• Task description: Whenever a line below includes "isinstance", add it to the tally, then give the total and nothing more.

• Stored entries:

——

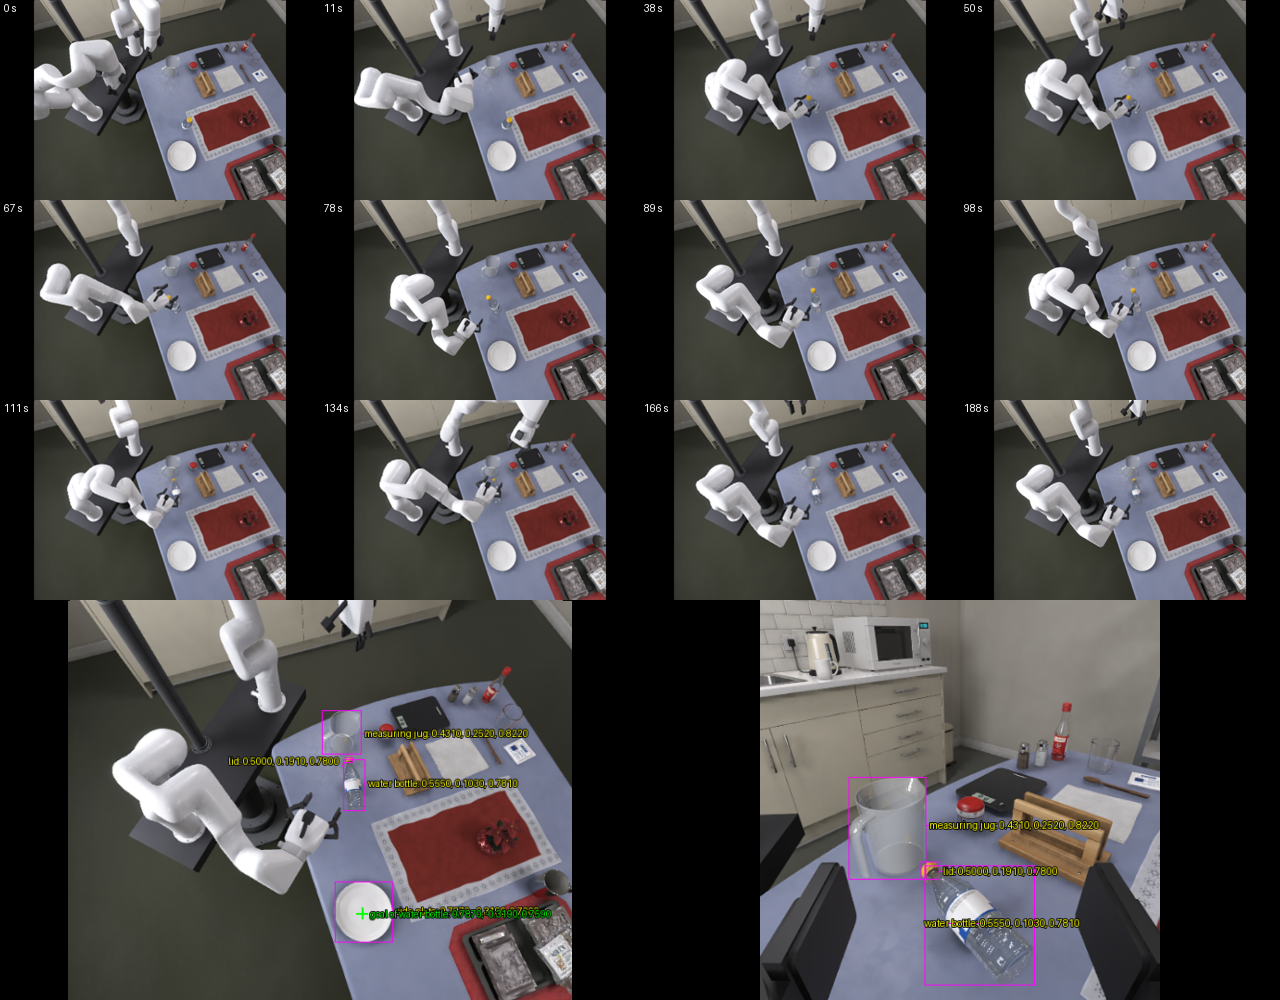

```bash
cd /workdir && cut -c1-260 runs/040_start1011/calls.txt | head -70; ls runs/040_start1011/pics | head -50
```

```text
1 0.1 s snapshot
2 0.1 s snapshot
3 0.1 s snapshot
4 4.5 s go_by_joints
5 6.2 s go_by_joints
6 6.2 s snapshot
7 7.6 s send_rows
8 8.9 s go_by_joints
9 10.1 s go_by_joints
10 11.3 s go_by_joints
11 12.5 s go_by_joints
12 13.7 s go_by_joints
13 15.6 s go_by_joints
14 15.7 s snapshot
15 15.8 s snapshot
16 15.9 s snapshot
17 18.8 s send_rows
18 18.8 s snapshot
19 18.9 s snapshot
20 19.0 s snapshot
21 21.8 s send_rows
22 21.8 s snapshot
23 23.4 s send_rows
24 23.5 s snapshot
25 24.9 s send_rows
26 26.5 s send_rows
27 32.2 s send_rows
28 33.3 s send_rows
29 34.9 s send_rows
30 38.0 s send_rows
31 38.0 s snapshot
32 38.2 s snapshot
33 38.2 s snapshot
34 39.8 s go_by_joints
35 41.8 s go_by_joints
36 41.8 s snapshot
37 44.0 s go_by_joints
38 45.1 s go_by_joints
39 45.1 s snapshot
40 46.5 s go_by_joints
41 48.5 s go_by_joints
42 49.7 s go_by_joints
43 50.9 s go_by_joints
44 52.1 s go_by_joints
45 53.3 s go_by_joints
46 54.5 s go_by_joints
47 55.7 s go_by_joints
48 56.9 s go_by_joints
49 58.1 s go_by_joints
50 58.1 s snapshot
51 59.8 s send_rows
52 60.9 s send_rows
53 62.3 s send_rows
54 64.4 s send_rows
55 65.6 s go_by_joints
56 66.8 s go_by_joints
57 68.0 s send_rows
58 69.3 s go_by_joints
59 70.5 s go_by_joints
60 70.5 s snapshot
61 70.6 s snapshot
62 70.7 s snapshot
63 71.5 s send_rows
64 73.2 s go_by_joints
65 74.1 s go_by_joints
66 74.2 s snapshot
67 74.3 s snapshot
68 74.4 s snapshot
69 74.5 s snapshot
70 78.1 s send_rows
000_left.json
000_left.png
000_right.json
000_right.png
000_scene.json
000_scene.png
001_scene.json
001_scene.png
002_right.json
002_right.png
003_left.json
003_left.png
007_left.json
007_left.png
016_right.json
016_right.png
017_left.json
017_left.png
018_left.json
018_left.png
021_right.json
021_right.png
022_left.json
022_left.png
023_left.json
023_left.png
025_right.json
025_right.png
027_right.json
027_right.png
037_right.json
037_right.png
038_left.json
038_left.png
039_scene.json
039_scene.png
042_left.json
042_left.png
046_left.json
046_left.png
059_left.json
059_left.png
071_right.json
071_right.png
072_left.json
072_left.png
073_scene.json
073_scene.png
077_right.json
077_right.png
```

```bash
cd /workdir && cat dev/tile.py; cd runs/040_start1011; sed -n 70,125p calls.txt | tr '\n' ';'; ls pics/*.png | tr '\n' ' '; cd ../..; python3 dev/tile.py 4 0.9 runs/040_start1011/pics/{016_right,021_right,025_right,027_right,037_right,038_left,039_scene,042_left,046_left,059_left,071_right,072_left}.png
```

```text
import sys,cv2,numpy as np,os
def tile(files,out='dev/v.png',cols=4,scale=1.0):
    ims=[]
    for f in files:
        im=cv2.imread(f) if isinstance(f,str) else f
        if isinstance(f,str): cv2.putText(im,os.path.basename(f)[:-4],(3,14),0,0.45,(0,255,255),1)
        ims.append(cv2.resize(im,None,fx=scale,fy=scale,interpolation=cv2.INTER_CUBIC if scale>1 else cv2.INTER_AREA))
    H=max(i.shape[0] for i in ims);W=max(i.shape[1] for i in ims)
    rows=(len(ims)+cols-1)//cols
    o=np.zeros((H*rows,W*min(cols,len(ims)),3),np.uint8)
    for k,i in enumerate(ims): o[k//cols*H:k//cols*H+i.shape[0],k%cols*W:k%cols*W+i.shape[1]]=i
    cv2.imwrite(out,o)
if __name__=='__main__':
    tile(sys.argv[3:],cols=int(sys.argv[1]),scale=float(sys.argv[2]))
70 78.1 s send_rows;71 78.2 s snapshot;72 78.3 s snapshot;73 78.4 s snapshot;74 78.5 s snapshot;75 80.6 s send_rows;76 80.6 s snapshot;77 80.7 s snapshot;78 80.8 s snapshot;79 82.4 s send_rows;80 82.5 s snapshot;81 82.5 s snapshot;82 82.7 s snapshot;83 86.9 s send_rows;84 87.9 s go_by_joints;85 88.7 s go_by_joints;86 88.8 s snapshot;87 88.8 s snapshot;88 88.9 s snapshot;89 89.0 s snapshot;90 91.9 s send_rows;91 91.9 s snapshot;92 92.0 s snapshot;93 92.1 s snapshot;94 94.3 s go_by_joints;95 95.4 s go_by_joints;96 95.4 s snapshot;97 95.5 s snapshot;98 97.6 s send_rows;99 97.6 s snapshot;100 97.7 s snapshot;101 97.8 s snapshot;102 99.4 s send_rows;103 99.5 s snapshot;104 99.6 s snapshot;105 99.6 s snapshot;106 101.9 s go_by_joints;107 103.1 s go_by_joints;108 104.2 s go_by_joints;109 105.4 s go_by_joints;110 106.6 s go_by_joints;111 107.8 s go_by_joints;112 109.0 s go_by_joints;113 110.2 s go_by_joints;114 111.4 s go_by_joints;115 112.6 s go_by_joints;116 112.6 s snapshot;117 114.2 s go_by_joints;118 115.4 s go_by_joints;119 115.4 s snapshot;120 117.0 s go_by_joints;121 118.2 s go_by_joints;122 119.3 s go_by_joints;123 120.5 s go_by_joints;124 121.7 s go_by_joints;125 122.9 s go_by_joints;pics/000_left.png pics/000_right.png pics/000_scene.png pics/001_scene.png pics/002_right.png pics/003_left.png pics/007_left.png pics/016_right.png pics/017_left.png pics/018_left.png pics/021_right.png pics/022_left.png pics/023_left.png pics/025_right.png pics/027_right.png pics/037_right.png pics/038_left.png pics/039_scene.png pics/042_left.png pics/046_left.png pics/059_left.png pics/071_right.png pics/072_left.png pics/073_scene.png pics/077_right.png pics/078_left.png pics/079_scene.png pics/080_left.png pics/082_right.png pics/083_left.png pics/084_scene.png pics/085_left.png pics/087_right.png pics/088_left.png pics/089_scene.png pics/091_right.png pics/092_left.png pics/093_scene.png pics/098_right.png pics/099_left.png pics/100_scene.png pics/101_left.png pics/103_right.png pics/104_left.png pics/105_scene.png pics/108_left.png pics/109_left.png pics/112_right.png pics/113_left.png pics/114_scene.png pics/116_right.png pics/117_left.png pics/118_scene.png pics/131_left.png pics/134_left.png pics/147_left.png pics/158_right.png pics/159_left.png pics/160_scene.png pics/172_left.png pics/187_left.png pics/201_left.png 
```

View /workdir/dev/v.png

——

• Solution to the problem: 2